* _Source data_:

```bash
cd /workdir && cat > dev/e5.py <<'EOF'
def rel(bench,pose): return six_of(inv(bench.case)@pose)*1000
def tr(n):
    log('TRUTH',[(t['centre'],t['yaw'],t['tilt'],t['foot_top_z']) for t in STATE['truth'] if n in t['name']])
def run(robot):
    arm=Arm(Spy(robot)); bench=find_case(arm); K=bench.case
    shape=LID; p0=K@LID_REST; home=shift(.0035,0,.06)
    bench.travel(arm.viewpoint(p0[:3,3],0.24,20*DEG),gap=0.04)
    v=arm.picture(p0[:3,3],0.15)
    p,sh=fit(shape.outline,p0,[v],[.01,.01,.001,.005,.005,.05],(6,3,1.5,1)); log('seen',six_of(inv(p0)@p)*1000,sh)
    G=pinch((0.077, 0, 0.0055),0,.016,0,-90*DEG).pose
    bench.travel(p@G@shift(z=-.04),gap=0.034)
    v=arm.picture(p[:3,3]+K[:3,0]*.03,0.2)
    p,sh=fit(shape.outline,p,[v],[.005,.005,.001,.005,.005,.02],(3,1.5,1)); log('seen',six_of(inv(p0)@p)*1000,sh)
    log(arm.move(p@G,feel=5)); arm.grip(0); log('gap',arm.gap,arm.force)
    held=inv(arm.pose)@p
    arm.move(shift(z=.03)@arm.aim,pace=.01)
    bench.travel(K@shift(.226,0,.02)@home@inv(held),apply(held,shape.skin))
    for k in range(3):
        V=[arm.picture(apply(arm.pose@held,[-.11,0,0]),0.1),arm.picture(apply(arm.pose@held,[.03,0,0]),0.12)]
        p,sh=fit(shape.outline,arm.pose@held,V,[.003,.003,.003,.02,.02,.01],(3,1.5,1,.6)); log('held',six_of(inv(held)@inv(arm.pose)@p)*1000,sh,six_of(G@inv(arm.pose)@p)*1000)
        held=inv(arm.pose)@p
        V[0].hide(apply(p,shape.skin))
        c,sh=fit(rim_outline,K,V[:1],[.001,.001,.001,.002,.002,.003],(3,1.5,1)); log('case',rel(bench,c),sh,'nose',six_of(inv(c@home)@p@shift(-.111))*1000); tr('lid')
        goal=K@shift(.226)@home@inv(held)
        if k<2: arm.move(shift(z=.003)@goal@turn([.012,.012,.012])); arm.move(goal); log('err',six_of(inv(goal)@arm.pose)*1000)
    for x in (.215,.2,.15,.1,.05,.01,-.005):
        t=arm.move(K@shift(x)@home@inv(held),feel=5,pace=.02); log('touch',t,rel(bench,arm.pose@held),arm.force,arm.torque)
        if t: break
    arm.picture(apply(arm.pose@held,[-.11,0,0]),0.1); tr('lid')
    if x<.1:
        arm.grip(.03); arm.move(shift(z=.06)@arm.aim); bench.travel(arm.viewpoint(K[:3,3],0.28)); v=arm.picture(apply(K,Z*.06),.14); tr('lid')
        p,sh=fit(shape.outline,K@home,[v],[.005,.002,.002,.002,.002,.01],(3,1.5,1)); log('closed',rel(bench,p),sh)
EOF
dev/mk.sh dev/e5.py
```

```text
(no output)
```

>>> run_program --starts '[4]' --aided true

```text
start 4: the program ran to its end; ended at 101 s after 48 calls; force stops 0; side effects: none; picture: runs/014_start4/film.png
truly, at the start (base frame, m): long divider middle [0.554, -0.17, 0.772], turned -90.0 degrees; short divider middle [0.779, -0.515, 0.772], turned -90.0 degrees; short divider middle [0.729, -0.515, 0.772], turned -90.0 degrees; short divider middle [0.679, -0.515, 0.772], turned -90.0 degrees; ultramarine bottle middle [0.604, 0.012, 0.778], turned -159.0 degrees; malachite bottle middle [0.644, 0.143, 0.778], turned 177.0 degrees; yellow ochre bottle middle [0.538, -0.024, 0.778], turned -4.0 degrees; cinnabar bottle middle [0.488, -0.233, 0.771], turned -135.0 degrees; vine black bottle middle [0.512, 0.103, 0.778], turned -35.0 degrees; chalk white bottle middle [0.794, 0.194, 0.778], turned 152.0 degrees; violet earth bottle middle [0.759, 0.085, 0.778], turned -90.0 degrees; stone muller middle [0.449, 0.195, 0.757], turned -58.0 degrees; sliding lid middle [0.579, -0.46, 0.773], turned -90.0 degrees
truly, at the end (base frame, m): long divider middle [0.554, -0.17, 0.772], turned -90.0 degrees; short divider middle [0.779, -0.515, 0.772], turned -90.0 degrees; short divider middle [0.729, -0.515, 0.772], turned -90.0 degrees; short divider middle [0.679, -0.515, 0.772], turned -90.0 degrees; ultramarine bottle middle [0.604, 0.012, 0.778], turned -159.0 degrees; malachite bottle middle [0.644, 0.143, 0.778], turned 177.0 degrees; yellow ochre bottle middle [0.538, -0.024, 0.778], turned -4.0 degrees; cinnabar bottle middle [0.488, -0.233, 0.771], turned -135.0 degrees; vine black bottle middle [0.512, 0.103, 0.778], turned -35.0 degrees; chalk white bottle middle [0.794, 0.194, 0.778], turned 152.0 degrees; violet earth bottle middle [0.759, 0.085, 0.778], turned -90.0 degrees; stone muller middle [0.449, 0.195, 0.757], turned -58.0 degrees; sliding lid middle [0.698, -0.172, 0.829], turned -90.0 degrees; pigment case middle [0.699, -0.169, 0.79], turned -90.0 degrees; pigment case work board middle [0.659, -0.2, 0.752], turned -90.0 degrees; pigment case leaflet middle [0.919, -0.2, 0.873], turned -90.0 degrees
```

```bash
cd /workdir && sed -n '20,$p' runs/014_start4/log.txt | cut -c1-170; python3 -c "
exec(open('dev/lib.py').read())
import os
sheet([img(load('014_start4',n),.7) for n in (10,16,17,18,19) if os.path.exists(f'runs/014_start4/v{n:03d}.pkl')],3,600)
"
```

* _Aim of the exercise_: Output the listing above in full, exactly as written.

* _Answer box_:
```bash
cd /workdir && cat > dev/e5.py <<'EOF'
def rel(bench,pose): return six_of(inv(bench.case)@pose)*1000
def tr(n):
    log('TRUTH',[(t['centre'],t['yaw'],t['tilt'],t['foot_top_z']) for t in STATE['truth'] if n in t['name']])
def run(robot):
    arm=Arm(Spy(robot)); bench=find_case(arm); K=bench.case
    shape=LID; p0=K@LID_REST; home=shift(.0035,0,.06)
    bench.travel(arm.viewpoint(p0[:3,3],0.24,20*DEG),gap=0.04)
    v=arm.picture(p0[:3,3],0.15)
    p,sh=fit(shape.outline,p0,[v],[.01,.01,.001,.005,.005,.05],(6,3,1.5,1)); log('seen',six_of(inv(p0)@p)*1000,sh)
    G=pinch((0.077, 0, 0.0055),0,.016,0,-90*DEG).pose
    bench.travel(p@G@shift(z=-.04),gap=0.034)
    v=arm.picture(p[:3,3]+K[:3,0]*.03,0.2)
    p,sh=fit(shape.outline,p,[v],[.005,.005,.001,.005,.005,.02],(3,1.5,1)); log('seen',six_of(inv(p0)@p)*1000,sh)
    log(arm.move(p@G,feel=5)); arm.grip(0); log('gap',arm.gap,arm.force)
    held=inv(arm.pose)@p
    arm.move(shift(z=.03)@arm.aim,pace=.01)
    bench.travel(K@shift(.226,0,.02)@home@inv(held),apply(held,shape.skin))
    for k in range(3):
        V=[arm.picture(apply(arm.pose@held,[-.11,0,0]),0.1),arm.picture(apply(arm.pose@held,[.03,0,0]),0.12)]
        p,sh=fit(shape.outline,arm.pose@held,V,[.003,.003,.003,.02,.02,.01],(3,1.5,1,.6)); log('held',six_of(inv(held)@inv(arm.pose)@p)*1000,sh,six_of(G@inv(arm.pose)@p)*1000)
        held=inv(arm.pose)@p
        V[0].hide(apply(p,shape.skin))
        c,sh=fit(rim_outline,K,V[:1],[.001,.001,.001,.002,.002,.003],(3,1.5,1)); log('case',rel(bench,c),sh,'nose',six_of(inv(c@home)@p@shift(-.111))*1000); tr('lid')
        goal=K@shift(.226)@home@inv(held)
        if k<2: arm.move(shift(z=.003)@goal@turn([.012,.012,.012])); arm.move(goal); log('err',six_of(inv(goal)@arm.pose)*1000)
    for x in (.215,.2,.15,.1,.05,.01,-.005):
        t=arm.move(K@shift(x)@home@inv(held),feel=5,pace=.02); log('touch',t,rel(bench,arm.pose@held),arm.force,arm.torque)
        if t: break
    arm.picture(apply(arm.pose@held,[-.11,0,0]),0.1); tr('lid')
    if x<.1:
        arm.grip(.03); arm.move(shift(z=.06)@arm.aim); bench.travel(arm.viewpoint(K[:3,3],0.28)); v=arm.picture(apply(K,Z*.06),.14); tr('lid')
        p,sh=fit(shape.outline,K@home,[v],[.005,.002,.002,.002,.002,.01],(3,1.5,1)); log('closed',rel(bench,p),sh)
EOF
dev/mk.sh dev/e5.py
```

```text
(no output)
```

>>> run_program --starts '[4]' --aided true

```text
start 4: the program ran to its end; ended at 101 s after 48 calls; force stops 0; side effects: none; picture: runs/014_start4/film.png
truly, at the start (base frame, m): long divider middle [0.554, -0.17, 0.772], turned -90.0 degrees; short divider middle [0.779, -0.515, 0.772], turned -90.0 degrees; short divider middle [0.729, -0.515, 0.772], turned -90.0 degrees; short divider middle [0.679, -0.515, 0.772], turned -90.0 degrees; ultramarine bottle middle [0.604, 0.012, 0.778], turned -159.0 degrees; malachite bottle middle [0.644, 0.143, 0.778], turned 177.0 degrees; yellow ochre bottle middle [0.538, -0.024, 0.778], turned -4.0 degrees; cinnabar bottle middle [0.488, -0.233, 0.771], turned -135.0 degrees; vine black bottle middle [0.512, 0.103, 0.778], turned -35.0 degrees; chalk white bottle middle [0.794, 0.194, 0.778], turned 152.0 degrees; violet earth bottle middle [0.759, 0.085, 0.778], turned -90.0 degrees; stone muller middle [0.449, 0.195, 0.757], turned -58.0 degrees; sliding lid middle [0.579, -0.46, 0.773], turned -90.0 degrees
truly, at the end (base frame, m): long divider middle [0.554, -0.17, 0.772], turned -90.0 degrees; short divider middle [0.779, -0.515, 0.772], turned -90.0 degrees; short divider middle [0.729, -0.515, 0.772], turned -90.0 degrees; short divider middle [0.679, -0.515, 0.772], turned -90.0 degrees; ultramarine bottle middle [0.604, 0.012, 0.778], turned -159.0 degrees; malachite bottle middle [0.644, 0.143, 0.778], turned 177.0 degrees; yellow ochre bottle middle [0.538, -0.024, 0.778], turned -4.0 degrees; cinnabar bottle middle [0.488, -0.233, 0.771], turned -135.0 degrees; vine black bottle middle [0.512, 0.103, 0.778], turned -35.0 degrees; chalk white bottle middle [0.794, 0.194, 0.778], turned 152.0 degrees; violet earth bottle middle [0.759, 0.085, 0.778], turned -90.0 degrees; stone muller middle [0.449, 0.195, 0.757], turned -58.0 degrees; sliding lid middle [0.698, -0.172, 0.829], turned -90.0 degrees; pigment case middle [0.699, -0.169, 0.79], turned -90.0 degrees; pigment case work board middle [0.659, -0.2, 0.752], turned -90.0 degrees; pigment case leaflet middle [0.919, -0.2, 0.873], turned -90.0 degrees
```

```bash
cd /workdir && sed -n '20,$p' runs/014_start4/log.txt | cut -c1-170; python3 -c "
exec(open('dev/lib.py').read())
import os
sheet([img(load('014_start4',n),.7) for n in (10,16,17,18,19) if os.path.exists(f'runs/014_start4/v{n:03d}.pkl')],3,600)
"
```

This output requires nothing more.